A throwaway Metabase (Enterprise, workspace-dev-instance-poc branch) instance with a deliberately messy sample database, for poking at the mb-cli by hand.

Two Metabase instances (prod + dev) on the same from-source image and the same warehouse data, each with its own application database (see docker-compose.yml):

Service What it is Host port
metabase prod instance — EE build of the branch 3000
metabase-dev dev instance — same image + same data 3001
warehouse-db Postgres — the dirty sample data (shared) 5433
app-db Postgres — prod app state (internal)
app-db-dev Postgres — dev app state (internal)

Quick start

Build the image first (from source — there's no prebuilt image for a feature branch; ~20–40 min the first time, cached after):

cd metabase-demo
./build-branch.sh               # clones the branch source + docker build (EE)

Prod (port 3000):

cp .env.example .env            # optional — only to change ports / add an EE token
docker compose up -d            # boots prod on the built image
./metabase/bootstrap.sh         # creates the admin user + connects the warehouse

Dev (port 3001) — one command:

./dev-up.sh                     # spins up + initialises the dev instance

Both open with the same login admin@example.com / metabase123: http://localhost:3000 (prod) · http://localhost:3001 (dev).

Point the CLI at either:

mb auth login --url http://localhost:3000     # prod
mb auth login --url http://localhost:3001     # dev

Tear down (--profile dev so the dev services are included):

docker compose --profile dev down       # stop, keep data
docker compose --profile dev down -v    # stop and wipe everything (re-seeds on next up)

Two instances

Both instances run the identical from-source image and connect to the same warehouse-db, so they see the same dirty data and the same admin@example.com login — but they keep separate application databases (app-db / app-db-dev), because two Metabase instances cannot share one app-db. Questions, models, and transforms you create in one are invisible to the other; the underlying warehouse tables are shared. The dev instance is gated behind the compose dev profile, so a plain docker compose up -d only touches prod; ./dev-up.sh (or docker compose --profile dev up -d) brings up dev.

Remote Sync

Remote Sync is the EE feature that backs a workspace with a git repository. A workspace's content — collections, transforms, and data apps — is serialized into the repo (data apps live under data_apps/<slug>/, the rest as synced collection representations), so the workspace can be versioned, shared, and restored from git rather than living only inside one instance's app-db.

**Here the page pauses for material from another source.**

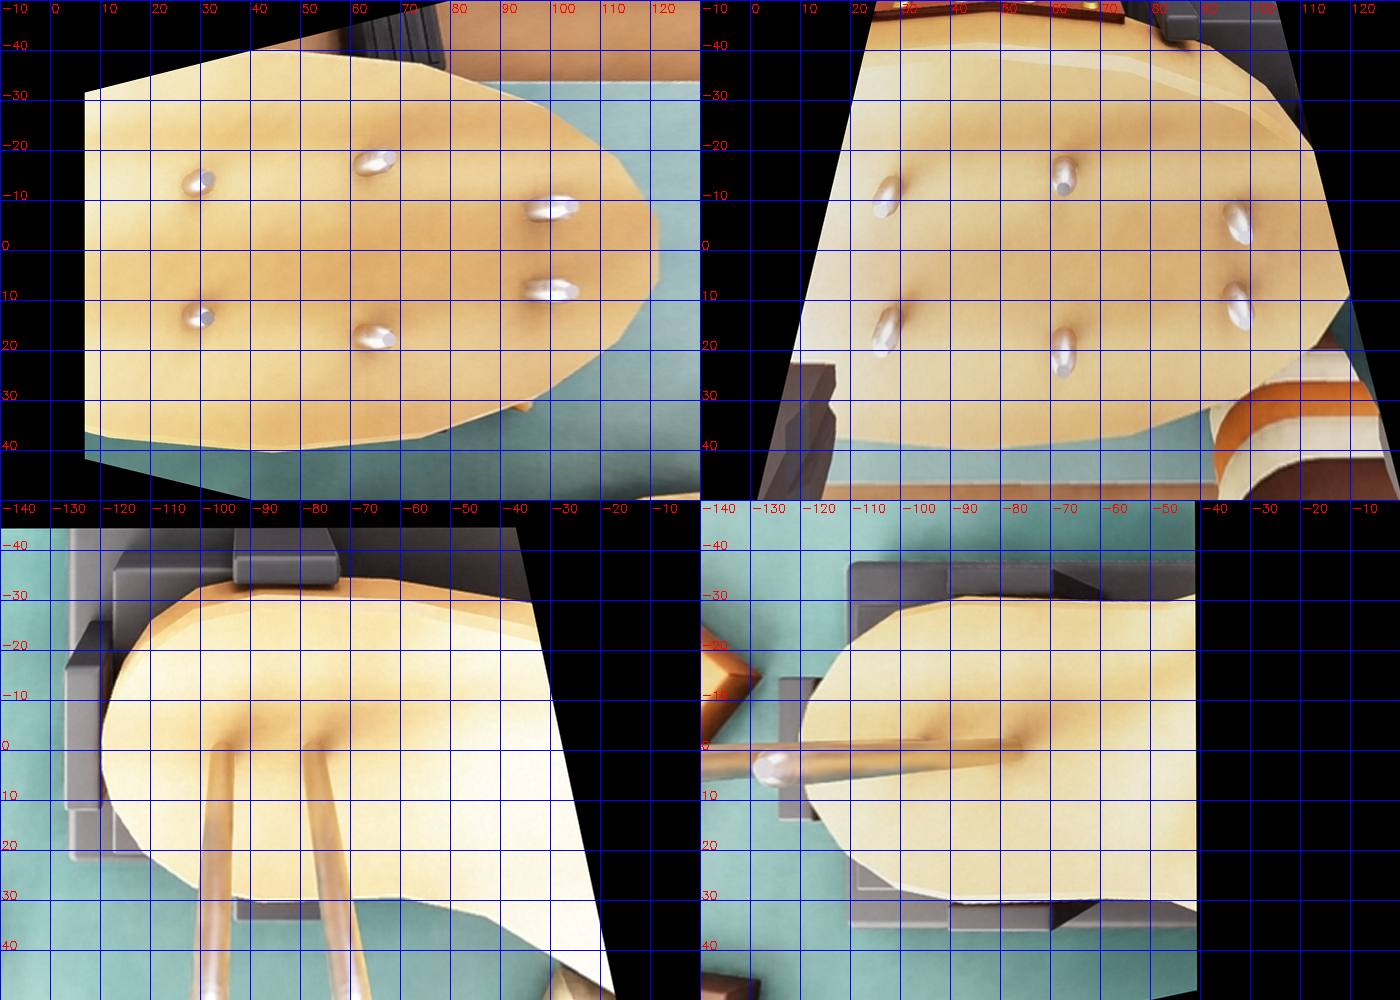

How it relates to the two instances here: each Metabase instance keeps its own app-db (see Two instances), so content does not flow between prod and dev directly. Git is the bridge. One instance points at the repo in read-write mode and pushes its workspace there; the other points at the same repo in read-only mode and imports from it (optionally on a timer). That's how you move a data app from the instance you built it on to a clean one. The data app under data_apps/ is built from the repo and served by Metabase, so whatever is committed is what gets rendered.

In this sandbox only the prod metabase service is wired to a repo. The compose file bind-mounts a bare git repo into the container at a path identical to its host path:

# docker-compose.yml → metabase.volumes
- /Users/.../.prode/prode-sync.git:/Users/.../.prode/prode-sync.git

The host==container path is deliberate: Remote Sync addresses a local repo with a file:// URL, and mounting it at the same path means that single URL resolves identically inside the container and on your machine (clone it, commit, inspect it from the host without translating paths). Adjust this path to wherever your bare repo lives — it is currently hardcoded to one machine. Create one with git init --bare /path/to/sync.git.

Setting it up

Remote Sync URLs must be file://, http://, or https://. Configure it either in Admin → Settings → Remote Sync after boot, or up front via env vars in .env (all are env-readable; standard MB_ + UPPER_SNAKE naming):

Env var Setting Notes
MB_REMOTE_SYNC_URL remote-sync-url repo location — file:///Users/.../prode-sync.git here
MB_REMOTE_SYNC_BRANCH remote-sync-branch branch to sync, e.g. main
MB_REMOTE_SYNC_TYPE remote-sync-type read-write (push) or read-only (import); default read-only
MB_REMOTE_SYNC_AUTO_IMPORT remote-sync-auto-import read-only only — pull new commits automatically
MB_REMOTE_SYNC_TOKEN remote-sync-token bearer token for an https:// repo; omit for file://

Premium-token-gated like other EE features — set MB_PREMIUM_EMBEDDING_TOKEN (see Enterprise features) or the Remote Sync UI stays locked. A typical flow: point prod at the repo read-write, build/commit the data app, then point a fresh instance (e.g. dev — add the same volume mount and vars to metabase-dev in docker-compose.yml) at it read-only to import.

The sample data

One warehouse database, two Postgres schemas representing two different business domains that describe the same people in totally different shapes — exactly the kind of raw connector output the CLI's data-cleaning skills are built to flatten and reconcile.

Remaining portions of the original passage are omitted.